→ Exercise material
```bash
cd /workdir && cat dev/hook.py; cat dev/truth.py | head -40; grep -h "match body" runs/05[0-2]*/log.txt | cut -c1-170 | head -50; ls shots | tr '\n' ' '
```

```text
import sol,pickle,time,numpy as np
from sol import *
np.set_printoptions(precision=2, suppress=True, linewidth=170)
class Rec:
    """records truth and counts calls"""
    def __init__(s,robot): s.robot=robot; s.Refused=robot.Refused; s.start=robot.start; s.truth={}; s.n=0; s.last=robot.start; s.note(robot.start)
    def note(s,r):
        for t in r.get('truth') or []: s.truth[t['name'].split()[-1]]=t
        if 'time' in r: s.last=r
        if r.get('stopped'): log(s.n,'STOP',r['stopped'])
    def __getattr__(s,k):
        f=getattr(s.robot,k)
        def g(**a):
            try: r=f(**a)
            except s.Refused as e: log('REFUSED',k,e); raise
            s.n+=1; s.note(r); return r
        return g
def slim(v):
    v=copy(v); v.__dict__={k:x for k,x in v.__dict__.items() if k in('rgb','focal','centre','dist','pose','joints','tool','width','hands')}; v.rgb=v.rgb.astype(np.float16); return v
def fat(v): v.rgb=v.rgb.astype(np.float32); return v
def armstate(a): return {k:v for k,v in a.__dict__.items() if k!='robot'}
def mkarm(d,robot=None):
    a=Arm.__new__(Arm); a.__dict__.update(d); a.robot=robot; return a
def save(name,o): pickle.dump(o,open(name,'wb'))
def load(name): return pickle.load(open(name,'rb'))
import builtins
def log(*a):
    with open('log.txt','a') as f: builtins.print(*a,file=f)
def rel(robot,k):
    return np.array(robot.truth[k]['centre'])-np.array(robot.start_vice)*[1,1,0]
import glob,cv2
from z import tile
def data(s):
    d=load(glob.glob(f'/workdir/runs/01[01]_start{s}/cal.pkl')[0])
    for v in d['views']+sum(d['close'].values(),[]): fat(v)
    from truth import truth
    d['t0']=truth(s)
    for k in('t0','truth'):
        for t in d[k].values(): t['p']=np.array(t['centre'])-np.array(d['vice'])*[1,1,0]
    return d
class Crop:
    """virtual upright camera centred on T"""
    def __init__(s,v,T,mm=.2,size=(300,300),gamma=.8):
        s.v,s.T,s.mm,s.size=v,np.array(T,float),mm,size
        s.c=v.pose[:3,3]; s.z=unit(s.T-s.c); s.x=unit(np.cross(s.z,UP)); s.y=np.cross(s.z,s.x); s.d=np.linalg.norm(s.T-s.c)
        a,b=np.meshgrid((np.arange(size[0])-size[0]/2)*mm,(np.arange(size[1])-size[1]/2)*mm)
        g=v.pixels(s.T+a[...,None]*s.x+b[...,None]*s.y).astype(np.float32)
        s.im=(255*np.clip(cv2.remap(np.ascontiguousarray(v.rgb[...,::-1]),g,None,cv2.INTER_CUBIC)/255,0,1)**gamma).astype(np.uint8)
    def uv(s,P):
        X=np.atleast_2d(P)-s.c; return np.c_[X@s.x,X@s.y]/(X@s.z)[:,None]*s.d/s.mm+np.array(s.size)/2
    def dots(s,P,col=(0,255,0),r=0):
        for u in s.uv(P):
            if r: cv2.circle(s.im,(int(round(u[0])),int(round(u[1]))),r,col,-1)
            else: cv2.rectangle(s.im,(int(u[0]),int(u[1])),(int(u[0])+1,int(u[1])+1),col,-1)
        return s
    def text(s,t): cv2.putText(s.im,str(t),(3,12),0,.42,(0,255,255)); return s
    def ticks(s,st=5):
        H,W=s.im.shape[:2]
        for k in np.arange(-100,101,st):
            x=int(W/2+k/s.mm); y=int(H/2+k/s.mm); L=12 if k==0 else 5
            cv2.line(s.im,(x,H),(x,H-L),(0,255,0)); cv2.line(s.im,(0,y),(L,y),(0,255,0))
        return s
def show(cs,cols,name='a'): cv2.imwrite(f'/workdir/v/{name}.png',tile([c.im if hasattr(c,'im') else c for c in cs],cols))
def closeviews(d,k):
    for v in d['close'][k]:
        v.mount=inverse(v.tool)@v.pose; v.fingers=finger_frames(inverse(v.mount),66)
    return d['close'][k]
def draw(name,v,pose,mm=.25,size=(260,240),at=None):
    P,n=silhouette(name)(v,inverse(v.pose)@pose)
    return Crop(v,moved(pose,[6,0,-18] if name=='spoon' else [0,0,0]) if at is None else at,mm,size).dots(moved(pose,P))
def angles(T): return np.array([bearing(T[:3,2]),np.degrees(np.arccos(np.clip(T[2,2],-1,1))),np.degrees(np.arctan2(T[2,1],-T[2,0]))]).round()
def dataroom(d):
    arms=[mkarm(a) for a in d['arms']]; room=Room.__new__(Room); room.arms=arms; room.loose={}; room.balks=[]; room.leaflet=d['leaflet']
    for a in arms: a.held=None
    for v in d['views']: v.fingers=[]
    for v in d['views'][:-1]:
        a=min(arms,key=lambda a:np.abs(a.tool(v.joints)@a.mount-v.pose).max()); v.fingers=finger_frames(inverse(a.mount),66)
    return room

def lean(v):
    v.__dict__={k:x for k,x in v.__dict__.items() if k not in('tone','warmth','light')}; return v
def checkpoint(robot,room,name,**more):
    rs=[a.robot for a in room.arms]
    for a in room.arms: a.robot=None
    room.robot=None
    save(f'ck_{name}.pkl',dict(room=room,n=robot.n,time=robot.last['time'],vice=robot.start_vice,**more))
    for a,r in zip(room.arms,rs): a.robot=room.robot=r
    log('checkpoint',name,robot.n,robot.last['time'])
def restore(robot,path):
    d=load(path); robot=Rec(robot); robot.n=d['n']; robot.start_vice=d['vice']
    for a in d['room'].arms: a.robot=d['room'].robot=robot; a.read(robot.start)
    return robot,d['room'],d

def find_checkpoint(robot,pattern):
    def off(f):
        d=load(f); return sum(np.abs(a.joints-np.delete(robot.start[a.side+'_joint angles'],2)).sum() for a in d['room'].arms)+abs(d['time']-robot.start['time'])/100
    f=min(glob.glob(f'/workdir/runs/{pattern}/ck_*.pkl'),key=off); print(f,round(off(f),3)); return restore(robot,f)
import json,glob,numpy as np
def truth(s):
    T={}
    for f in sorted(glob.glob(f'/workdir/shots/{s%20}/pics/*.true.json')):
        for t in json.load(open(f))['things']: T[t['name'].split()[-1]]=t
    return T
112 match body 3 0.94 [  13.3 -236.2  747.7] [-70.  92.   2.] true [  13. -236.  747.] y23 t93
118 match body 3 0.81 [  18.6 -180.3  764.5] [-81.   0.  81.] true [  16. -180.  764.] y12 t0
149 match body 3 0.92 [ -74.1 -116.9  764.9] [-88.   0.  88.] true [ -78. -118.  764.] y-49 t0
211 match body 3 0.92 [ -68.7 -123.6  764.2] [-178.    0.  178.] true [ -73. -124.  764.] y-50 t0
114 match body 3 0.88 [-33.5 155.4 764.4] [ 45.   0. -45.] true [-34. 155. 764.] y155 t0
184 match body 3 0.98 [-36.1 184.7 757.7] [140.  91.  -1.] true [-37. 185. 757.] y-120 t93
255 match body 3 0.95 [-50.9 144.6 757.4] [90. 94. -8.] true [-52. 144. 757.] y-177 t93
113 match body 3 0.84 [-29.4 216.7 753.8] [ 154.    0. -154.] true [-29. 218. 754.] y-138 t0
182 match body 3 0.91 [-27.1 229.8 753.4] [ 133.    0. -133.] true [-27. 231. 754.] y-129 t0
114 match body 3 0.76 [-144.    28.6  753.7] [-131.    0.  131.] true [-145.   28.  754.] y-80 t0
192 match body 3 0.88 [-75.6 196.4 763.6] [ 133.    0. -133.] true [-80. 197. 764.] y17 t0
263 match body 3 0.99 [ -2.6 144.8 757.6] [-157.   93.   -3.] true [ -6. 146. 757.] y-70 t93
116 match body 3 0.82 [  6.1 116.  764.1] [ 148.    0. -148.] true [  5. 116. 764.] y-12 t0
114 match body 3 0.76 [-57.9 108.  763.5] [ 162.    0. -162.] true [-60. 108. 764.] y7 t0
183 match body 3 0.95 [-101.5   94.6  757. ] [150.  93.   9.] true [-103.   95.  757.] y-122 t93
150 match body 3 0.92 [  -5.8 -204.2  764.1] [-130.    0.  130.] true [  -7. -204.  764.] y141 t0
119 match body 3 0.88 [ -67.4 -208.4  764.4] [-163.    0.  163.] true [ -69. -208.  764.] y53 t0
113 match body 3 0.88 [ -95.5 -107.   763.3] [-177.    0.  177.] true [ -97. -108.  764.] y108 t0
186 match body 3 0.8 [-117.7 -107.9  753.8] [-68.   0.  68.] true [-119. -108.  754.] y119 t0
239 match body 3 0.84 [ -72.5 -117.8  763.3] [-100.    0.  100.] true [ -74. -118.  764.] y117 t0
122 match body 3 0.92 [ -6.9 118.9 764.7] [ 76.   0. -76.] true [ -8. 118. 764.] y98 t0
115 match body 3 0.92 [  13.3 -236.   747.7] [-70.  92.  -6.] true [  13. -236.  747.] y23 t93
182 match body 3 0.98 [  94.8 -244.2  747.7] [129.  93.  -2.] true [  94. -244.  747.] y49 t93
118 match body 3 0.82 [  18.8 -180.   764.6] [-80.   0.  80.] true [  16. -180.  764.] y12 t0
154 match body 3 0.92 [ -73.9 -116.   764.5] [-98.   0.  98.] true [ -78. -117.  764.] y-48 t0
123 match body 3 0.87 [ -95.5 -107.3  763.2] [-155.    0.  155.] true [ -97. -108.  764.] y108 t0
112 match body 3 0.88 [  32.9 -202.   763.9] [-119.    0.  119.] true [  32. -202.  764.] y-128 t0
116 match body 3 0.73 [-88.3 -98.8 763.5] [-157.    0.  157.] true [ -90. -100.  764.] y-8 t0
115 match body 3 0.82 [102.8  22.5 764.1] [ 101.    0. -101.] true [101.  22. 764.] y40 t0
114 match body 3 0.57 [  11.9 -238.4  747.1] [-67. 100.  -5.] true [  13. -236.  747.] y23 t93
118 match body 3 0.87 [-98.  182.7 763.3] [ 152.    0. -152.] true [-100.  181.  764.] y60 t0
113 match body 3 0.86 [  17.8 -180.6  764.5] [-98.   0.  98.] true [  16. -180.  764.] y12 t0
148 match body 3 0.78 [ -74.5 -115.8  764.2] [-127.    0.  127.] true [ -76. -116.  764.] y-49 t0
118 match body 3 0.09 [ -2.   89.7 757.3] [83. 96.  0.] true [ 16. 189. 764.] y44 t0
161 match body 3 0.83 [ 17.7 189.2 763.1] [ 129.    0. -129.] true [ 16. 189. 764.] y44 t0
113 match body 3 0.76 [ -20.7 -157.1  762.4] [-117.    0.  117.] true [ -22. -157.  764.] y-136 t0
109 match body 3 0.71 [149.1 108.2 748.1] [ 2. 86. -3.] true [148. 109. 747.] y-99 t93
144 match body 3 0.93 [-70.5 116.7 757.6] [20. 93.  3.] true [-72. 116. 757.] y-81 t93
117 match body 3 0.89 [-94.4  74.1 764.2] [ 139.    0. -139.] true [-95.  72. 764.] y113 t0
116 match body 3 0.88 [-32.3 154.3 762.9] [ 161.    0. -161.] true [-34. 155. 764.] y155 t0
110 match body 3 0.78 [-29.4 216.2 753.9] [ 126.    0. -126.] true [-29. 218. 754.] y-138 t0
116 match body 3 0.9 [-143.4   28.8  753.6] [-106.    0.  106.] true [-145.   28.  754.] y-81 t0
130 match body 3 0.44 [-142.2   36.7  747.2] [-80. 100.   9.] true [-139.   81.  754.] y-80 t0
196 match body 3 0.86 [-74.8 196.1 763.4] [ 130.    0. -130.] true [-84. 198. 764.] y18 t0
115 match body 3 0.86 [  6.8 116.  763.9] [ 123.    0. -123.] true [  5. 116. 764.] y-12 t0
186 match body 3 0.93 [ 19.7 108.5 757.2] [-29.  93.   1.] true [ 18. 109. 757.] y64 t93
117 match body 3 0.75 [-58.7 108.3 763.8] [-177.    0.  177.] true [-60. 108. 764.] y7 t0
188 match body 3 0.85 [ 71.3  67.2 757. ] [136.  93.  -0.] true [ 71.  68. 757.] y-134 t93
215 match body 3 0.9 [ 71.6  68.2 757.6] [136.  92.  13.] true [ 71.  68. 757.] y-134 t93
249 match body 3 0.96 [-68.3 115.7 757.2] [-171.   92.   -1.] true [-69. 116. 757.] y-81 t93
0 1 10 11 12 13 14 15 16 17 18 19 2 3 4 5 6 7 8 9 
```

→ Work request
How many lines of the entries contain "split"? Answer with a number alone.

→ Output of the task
2